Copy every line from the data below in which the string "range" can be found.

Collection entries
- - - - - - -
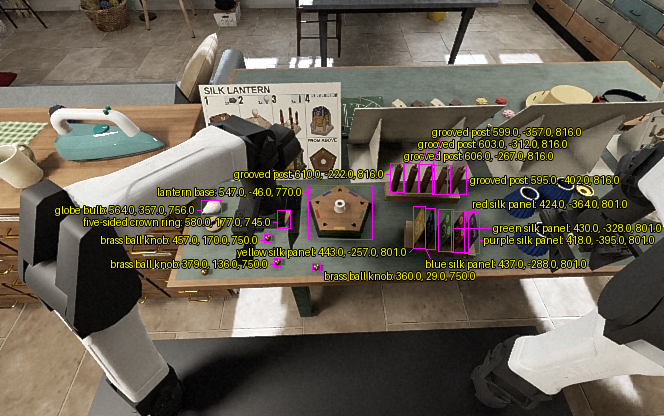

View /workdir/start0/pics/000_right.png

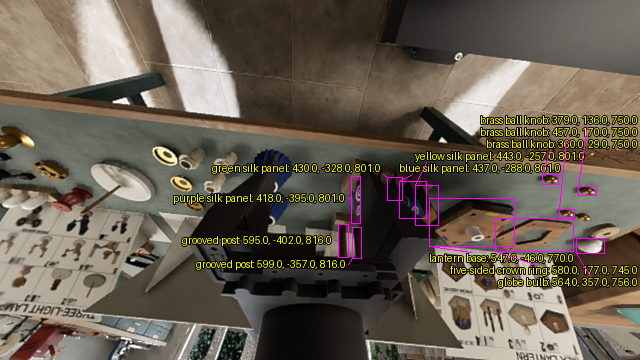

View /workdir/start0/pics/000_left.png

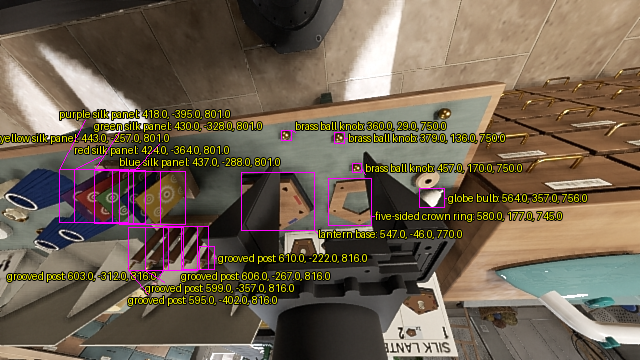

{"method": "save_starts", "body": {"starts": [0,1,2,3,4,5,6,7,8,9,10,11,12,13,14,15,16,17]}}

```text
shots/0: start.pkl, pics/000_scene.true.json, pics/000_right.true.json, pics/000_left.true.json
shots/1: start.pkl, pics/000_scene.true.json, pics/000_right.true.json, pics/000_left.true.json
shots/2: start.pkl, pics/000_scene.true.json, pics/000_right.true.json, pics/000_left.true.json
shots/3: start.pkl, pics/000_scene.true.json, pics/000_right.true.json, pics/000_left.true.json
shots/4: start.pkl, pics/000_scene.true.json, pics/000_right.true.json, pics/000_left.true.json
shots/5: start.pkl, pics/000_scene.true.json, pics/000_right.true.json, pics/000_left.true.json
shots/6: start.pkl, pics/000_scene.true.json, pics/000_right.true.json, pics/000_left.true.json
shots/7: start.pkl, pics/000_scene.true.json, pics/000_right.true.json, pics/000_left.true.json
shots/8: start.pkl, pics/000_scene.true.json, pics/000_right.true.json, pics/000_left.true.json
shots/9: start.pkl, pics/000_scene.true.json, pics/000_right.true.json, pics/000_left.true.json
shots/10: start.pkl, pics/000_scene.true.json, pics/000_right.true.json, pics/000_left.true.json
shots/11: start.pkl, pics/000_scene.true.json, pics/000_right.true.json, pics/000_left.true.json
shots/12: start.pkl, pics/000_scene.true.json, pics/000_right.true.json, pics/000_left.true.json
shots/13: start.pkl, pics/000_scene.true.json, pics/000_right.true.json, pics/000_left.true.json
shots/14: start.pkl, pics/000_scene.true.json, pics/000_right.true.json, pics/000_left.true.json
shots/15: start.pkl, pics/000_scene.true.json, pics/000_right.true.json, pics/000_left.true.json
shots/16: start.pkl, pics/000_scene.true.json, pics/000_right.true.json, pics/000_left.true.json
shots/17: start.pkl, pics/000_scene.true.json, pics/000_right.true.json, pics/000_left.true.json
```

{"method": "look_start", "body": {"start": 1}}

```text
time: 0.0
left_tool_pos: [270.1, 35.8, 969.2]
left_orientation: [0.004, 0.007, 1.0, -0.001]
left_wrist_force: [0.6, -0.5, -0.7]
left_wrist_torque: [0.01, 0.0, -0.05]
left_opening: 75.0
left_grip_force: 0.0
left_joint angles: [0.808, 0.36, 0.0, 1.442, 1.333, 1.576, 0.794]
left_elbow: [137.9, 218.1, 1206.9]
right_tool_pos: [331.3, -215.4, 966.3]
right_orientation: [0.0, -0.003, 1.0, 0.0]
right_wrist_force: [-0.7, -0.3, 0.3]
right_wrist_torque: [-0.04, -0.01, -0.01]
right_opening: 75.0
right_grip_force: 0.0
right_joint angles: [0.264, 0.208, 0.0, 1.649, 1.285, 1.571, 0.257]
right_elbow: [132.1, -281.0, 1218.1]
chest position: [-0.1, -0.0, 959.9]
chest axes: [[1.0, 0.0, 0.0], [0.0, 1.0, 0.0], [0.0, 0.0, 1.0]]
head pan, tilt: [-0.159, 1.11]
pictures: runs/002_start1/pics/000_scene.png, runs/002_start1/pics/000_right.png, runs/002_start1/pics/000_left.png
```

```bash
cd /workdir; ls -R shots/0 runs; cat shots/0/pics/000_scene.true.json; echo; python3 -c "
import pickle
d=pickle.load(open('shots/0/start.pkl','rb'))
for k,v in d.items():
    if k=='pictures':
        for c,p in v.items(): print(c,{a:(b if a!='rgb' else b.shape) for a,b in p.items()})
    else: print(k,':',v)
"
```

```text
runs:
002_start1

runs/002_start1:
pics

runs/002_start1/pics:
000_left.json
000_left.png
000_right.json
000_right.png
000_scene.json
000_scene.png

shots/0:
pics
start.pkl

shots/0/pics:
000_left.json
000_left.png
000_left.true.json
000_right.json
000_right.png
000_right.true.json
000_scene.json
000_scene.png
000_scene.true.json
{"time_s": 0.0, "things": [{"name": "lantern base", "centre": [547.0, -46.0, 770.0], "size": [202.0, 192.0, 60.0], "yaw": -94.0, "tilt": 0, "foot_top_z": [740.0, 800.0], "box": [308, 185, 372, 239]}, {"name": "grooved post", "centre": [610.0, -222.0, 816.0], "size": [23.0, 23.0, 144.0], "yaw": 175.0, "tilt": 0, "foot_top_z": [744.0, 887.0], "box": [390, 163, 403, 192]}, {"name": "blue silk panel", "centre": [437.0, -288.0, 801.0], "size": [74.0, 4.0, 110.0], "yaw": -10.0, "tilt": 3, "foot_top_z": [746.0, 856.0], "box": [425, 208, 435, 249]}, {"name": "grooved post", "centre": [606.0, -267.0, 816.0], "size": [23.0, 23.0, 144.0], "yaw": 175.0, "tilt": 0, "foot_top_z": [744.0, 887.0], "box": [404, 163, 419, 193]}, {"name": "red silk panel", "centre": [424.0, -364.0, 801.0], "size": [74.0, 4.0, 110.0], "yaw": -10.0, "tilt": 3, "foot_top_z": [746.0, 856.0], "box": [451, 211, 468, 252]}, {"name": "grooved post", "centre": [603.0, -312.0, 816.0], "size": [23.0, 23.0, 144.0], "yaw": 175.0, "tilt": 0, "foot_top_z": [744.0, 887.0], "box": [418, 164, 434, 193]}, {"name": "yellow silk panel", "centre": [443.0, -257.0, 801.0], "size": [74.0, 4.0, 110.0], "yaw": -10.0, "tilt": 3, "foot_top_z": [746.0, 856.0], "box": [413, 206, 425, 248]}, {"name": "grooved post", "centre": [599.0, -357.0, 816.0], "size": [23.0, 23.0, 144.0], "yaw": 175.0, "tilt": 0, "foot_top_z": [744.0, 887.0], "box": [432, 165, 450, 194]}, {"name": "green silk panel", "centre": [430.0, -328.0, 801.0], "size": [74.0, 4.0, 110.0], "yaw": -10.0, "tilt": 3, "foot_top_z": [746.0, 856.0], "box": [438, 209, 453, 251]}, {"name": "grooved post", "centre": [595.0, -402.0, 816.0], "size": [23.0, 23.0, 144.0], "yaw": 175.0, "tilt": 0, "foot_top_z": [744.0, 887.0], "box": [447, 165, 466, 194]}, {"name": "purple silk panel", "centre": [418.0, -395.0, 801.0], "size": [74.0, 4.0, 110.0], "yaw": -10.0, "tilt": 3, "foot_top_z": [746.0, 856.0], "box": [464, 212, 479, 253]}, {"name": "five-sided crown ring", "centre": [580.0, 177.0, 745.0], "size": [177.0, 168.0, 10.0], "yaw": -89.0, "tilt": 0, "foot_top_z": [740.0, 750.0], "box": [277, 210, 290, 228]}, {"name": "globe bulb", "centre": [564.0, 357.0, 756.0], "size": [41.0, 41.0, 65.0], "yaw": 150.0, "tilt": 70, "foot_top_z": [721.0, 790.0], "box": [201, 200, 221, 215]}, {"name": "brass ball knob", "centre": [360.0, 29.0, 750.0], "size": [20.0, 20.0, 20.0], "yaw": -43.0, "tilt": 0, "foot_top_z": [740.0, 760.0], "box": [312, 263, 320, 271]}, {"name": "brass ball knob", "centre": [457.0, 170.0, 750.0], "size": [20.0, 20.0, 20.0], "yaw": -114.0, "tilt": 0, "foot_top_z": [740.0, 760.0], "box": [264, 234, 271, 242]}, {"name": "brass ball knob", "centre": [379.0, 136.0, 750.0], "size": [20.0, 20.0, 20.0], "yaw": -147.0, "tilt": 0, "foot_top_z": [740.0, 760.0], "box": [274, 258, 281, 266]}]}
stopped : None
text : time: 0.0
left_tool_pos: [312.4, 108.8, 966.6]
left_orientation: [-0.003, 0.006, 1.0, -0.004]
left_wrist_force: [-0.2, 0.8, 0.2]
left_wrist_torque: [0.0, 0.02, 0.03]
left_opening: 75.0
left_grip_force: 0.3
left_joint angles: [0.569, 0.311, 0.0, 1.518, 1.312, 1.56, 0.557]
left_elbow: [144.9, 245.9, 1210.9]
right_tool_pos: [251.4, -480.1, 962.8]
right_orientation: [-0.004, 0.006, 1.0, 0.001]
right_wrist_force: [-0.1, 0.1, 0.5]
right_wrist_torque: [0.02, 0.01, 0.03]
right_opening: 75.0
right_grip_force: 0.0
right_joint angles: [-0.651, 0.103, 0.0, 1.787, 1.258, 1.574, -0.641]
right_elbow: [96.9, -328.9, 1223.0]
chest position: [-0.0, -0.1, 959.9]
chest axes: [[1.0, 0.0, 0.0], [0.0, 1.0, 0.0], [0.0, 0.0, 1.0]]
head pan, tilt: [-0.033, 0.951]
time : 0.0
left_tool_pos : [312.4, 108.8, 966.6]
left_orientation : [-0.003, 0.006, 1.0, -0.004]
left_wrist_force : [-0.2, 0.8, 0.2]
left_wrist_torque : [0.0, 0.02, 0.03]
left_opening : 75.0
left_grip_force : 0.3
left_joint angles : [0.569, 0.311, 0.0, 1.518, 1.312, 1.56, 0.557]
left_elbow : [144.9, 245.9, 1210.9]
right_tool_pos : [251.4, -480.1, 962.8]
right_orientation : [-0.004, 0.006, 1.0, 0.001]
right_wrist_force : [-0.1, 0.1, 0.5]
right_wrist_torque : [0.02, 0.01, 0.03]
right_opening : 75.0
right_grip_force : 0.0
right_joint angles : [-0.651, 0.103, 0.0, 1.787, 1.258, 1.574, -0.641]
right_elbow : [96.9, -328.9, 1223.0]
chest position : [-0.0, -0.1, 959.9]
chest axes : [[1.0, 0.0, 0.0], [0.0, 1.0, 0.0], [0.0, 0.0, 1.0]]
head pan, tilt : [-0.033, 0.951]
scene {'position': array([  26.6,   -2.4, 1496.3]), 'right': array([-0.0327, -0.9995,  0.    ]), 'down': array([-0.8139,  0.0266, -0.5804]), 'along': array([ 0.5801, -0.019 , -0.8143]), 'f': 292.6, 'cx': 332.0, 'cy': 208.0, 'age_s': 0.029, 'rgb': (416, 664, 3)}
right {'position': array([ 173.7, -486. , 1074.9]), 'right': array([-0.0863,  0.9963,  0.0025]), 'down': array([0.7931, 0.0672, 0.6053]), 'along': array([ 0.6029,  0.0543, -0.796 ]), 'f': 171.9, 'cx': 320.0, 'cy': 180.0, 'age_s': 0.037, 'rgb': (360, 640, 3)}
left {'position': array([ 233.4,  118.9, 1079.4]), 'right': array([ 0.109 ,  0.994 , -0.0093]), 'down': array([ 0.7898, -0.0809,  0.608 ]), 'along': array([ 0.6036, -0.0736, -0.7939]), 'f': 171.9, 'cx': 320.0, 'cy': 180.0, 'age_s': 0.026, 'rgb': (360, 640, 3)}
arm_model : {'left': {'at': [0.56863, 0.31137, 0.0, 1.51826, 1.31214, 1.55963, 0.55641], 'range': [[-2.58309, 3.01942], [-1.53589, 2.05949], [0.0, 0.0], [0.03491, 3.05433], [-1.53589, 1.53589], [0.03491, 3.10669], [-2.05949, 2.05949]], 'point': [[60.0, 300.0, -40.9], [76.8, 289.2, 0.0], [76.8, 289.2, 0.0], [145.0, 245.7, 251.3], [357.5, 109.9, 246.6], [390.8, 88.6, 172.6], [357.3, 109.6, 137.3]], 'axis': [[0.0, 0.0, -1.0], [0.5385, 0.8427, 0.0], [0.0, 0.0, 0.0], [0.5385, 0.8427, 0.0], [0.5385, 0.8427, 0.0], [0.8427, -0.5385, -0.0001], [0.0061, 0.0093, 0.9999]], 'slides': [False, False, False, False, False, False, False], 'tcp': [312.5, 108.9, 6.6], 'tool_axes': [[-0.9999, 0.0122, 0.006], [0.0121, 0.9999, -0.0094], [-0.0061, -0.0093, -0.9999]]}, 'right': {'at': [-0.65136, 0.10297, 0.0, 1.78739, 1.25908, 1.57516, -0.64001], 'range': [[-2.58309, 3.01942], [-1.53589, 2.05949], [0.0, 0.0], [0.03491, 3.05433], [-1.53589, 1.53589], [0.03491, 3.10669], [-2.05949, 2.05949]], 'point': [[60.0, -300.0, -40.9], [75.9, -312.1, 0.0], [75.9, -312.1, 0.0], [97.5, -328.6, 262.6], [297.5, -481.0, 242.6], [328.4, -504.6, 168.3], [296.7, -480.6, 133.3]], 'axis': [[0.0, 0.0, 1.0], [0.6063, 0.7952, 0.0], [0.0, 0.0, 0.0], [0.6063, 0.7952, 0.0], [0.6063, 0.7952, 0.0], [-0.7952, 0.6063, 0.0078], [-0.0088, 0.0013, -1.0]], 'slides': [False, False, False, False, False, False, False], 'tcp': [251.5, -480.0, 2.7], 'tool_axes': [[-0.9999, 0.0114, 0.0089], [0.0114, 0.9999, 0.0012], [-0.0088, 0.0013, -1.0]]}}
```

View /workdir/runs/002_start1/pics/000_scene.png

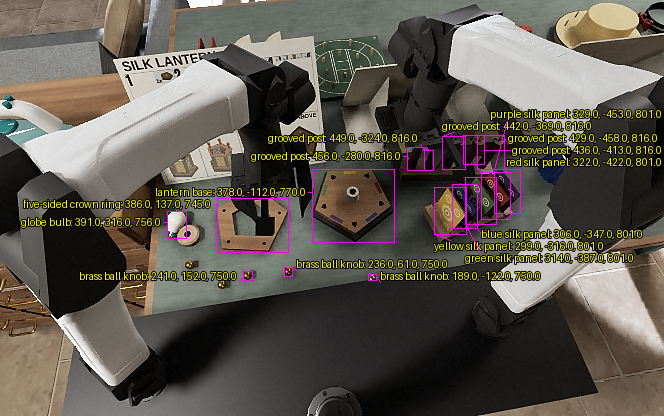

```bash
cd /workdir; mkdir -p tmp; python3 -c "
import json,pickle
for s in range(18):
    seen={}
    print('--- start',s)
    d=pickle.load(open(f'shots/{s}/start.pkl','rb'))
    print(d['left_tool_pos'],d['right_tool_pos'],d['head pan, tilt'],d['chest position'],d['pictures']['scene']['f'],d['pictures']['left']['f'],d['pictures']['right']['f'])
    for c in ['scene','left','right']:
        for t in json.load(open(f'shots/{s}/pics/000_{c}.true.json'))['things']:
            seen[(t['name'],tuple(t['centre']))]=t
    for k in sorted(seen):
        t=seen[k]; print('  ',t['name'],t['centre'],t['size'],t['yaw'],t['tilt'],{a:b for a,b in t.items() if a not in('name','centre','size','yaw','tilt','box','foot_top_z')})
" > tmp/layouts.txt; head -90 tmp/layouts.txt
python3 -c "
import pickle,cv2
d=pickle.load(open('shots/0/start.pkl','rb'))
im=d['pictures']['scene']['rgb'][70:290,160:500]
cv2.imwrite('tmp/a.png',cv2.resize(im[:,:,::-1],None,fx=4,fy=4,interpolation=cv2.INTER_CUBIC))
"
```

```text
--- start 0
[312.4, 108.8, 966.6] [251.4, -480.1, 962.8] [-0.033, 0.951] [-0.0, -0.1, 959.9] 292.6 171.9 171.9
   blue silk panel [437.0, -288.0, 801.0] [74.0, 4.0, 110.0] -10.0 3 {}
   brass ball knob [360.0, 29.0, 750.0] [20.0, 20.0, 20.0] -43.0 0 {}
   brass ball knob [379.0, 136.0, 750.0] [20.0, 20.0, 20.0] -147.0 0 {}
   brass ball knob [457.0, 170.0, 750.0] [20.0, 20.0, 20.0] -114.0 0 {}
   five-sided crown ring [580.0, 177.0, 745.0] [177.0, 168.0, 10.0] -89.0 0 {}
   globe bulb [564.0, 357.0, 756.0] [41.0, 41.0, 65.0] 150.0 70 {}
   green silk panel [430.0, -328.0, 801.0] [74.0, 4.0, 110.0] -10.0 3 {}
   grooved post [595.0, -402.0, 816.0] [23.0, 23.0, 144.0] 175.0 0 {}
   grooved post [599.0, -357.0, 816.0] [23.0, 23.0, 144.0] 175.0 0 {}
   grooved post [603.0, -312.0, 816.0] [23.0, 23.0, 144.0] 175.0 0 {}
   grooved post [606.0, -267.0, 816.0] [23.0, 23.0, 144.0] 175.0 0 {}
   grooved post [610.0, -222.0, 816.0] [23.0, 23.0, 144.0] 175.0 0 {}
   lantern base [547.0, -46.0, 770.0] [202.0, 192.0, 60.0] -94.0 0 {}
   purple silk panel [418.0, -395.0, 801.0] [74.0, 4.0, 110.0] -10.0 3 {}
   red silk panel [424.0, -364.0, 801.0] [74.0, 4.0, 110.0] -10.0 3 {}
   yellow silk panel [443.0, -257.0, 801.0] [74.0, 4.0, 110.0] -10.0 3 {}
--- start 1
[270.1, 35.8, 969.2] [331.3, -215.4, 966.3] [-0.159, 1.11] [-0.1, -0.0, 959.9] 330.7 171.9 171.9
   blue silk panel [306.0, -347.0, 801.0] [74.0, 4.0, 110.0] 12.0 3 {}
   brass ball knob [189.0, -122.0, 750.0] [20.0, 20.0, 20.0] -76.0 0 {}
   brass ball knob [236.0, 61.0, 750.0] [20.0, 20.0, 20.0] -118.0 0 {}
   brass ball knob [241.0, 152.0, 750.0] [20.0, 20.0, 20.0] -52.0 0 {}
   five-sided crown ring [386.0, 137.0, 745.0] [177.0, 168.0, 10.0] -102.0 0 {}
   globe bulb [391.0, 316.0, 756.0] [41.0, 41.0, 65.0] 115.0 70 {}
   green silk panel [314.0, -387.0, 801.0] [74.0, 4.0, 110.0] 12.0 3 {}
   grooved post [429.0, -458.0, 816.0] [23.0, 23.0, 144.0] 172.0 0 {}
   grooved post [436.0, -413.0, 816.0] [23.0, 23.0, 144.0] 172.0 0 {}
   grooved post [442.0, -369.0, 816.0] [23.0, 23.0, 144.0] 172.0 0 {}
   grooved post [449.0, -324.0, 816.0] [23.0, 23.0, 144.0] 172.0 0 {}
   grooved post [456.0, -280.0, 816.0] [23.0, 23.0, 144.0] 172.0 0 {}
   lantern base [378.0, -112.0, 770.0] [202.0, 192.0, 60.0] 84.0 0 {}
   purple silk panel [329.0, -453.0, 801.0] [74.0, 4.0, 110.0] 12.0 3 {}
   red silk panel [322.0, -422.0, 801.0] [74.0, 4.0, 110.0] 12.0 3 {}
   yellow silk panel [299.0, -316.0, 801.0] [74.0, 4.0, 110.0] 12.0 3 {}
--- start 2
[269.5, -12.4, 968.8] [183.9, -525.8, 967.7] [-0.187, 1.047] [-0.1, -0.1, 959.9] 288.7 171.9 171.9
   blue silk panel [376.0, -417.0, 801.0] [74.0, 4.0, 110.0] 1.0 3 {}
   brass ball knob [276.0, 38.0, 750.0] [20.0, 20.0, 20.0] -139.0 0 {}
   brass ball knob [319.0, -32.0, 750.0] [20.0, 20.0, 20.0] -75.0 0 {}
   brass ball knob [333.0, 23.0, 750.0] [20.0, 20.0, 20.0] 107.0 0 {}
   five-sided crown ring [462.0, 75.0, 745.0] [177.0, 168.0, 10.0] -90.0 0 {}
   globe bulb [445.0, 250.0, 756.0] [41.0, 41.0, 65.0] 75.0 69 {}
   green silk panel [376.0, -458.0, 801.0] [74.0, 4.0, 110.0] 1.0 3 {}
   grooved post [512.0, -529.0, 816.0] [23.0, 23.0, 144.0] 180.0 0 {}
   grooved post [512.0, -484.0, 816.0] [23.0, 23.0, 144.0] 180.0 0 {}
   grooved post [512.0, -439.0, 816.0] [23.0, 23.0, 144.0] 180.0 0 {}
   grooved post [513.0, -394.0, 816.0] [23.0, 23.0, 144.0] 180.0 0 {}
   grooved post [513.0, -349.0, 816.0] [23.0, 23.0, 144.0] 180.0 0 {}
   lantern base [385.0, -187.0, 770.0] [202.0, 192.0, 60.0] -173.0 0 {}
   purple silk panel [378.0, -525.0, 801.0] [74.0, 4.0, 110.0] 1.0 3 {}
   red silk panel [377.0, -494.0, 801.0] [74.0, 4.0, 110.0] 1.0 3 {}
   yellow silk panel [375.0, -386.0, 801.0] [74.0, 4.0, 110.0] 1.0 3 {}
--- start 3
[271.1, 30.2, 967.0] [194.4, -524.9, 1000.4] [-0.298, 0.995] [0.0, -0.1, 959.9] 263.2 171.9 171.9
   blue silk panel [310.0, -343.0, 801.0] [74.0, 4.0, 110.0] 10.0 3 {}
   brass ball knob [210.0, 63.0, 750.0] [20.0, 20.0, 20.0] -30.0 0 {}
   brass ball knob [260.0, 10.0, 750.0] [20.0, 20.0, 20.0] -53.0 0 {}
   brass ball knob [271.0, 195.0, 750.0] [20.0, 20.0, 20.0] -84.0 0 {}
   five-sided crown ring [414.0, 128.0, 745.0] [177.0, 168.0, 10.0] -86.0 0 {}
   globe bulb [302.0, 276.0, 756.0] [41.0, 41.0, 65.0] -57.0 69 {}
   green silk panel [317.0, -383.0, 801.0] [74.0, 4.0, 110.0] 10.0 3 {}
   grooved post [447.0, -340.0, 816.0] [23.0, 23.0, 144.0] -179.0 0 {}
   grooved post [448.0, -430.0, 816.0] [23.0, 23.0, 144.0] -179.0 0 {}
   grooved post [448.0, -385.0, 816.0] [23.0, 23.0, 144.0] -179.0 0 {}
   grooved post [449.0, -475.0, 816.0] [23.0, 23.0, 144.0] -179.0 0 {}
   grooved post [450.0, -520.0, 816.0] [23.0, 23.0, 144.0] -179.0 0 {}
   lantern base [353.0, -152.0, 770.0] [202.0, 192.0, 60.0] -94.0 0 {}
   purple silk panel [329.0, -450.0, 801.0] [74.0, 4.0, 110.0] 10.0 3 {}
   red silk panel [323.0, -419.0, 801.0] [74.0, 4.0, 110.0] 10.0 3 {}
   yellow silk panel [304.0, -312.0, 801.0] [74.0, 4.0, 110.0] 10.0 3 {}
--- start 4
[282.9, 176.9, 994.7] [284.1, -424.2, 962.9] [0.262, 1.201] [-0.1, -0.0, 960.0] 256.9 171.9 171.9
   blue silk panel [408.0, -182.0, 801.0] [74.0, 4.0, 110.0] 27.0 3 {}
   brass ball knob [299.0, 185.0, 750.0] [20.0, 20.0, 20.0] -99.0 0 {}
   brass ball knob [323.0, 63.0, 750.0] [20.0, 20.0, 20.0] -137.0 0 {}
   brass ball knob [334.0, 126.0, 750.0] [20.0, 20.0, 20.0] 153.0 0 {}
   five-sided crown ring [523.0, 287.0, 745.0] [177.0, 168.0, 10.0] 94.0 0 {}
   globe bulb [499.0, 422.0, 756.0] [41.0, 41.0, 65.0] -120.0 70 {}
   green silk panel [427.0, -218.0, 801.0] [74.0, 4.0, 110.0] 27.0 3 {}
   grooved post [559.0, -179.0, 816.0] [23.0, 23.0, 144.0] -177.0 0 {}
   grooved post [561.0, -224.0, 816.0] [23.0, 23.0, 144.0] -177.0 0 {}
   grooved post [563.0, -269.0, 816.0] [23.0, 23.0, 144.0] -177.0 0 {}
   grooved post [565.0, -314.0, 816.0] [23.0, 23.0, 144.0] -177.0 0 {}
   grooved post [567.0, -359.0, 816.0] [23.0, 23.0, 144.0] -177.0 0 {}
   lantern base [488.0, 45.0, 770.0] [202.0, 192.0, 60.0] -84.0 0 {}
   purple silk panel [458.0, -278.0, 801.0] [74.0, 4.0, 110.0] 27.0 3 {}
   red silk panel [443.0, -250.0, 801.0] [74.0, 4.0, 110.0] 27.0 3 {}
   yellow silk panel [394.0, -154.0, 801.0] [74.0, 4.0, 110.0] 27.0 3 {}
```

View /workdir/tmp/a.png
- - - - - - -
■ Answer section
arm_model : {'left': {'at': [0.56863, 0.31137, 0.0, 1.51826, 1.31214, 1.55963, 0.55641], 'range': [[-2.58309, 3.01942], [-1.53589, 2.05949], [0.0, 0.0], [0.03491, 3.05433], [-1.53589, 1.53589], [0.03491, 3.10669], [-2.05949, 2.05949]], 'point': [[60.0, 300.0, -40.9], [76.8, 289.2, 0.0], [76.8, 289.2, 0.0], [145.0, 245.7, 251.3], [357.5, 109.9, 246.6], [390.8, 88.6, 172.6], [357.3, 109.6, 137.3]], 'axis': [[0.0, 0.0, -1.0], [0.5385, 0.8427, 0.0], [0.0, 0.0, 0.0], [0.5385, 0.8427, 0.0], [0.5385, 0.8427, 0.0], [0.8427, -0.5385, -0.0001], [0.0061, 0.0093, 0.9999]], 'slides': [False, False, False, False, False, False, False], 'tcp': [312.5, 108.9, 6.6], 'tool_axes': [[-0.9999, 0.0122, 0.006], [0.0121, 0.9999, -0.0094], [-0.0061, -0.0093, -0.9999]]}, 'right': {'at': [-0.65136, 0.10297, 0.0, 1.78739, 1.25908, 1.57516, -0.64001], 'range': [[-2.58309, 3.01942], [-1.53589, 2.05949], [0.0, 0.0], [0.03491, 3.05433], [-1.53589, 1.53589], [0.03491, 3.10669], [-2.05949, 2.05949]], 'point': [[60.0, -300.0, -40.9], [75.9, -312.1, 0.0], [75.9, -312.1, 0.0], [97.5, -328.6, 262.6], [297.5, -481.0, 242.6], [328.4, -504.6, 168.3], [296.7, -480.6, 133.3]], 'axis': [[0.0, 0.0, 1.0], [0.6063, 0.7952, 0.0], [0.0, 0.0, 0.0], [0.6063, 0.7952, 0.0], [0.6063, 0.7952, 0.0], [-0.7952, 0.6063, 0.0078], [-0.0088, 0.0013, -1.0]], 'slides': [False, False, False, False, False, False, False], 'tcp': [251.5, -480.0, 2.7], 'tool_axes': [[-0.9999, 0.0114, 0.0089], [0.0114, 0.9999, 0.0012], [-0.0088, 0.0013, -1.0]]}}
for s in range(18):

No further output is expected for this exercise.